Differen types of Agent A should be generated randomly and being replaced along the timeline.
Wednesday, July 1, 2009
Agent-based system - applications
Here are some examples of the use and study of agent-based, self-organizing systems in architecture:
The images above are from the project Swarm Urbanism (2008) from Kokkugia, a speculative proposal which
(...) posits an urban design methodology based on the emergent capacities of Swarm Intelligence in rethinking of the current redevelopment of the Melbourne Docklands. Swarm systems involve the local interaction of autonomous agents, which give rise to emergent behavior and the self-organisation of structures. An application of swarm logic to urbanism enables a shift from notions of the master-plan to that of master-algorithm as an urban design tool. This shift changes the conception of urban design from a sequential set of decisions at reducing scales, to a simultaneous process in which a set of micro or local decisions interact generate a complex urban system. Rather than designing an urban plan that meets a set of criteria, urban imperatives are programmed into a set of agents which are able to self-organise. Consequently this conception of urbanism generates systems that are flexible to respond to the constantly changing political, economic and social pressures of urban development.

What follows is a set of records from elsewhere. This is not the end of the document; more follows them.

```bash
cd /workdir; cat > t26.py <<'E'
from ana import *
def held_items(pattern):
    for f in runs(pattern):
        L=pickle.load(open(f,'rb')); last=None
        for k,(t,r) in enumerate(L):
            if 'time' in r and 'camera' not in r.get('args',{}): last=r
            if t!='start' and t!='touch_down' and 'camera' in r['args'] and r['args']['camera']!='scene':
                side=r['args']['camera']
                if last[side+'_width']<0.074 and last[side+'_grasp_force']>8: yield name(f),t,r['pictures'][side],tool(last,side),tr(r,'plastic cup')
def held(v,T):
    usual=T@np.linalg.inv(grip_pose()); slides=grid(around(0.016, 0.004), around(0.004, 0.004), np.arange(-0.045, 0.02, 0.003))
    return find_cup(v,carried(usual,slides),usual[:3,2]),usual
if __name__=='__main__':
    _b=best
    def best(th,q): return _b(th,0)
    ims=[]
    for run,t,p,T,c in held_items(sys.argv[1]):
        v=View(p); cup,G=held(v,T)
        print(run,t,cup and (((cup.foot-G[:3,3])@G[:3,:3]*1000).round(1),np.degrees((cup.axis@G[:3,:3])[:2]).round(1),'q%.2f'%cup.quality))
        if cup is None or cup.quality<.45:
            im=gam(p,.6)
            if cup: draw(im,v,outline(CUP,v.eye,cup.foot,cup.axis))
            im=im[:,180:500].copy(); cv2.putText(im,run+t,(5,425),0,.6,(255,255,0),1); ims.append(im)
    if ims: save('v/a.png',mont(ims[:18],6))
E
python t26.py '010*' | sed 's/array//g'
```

Also from Kokkugia, the above project (Emergent Fields, 2003), in which
(...) Agent-based simulation techniques are used to generate programmatic relationships and an architectonic response to this field of program. Architectural elements such as a façade, plaza, or construction grid are assigned rules or behaviours, which govern the way in which they interact with this field in the form making process. This develops an emergent relationship between program and peculiarities of architectural form, enabling the design process, and resultant architecture to exhibit particular behavioural qualities.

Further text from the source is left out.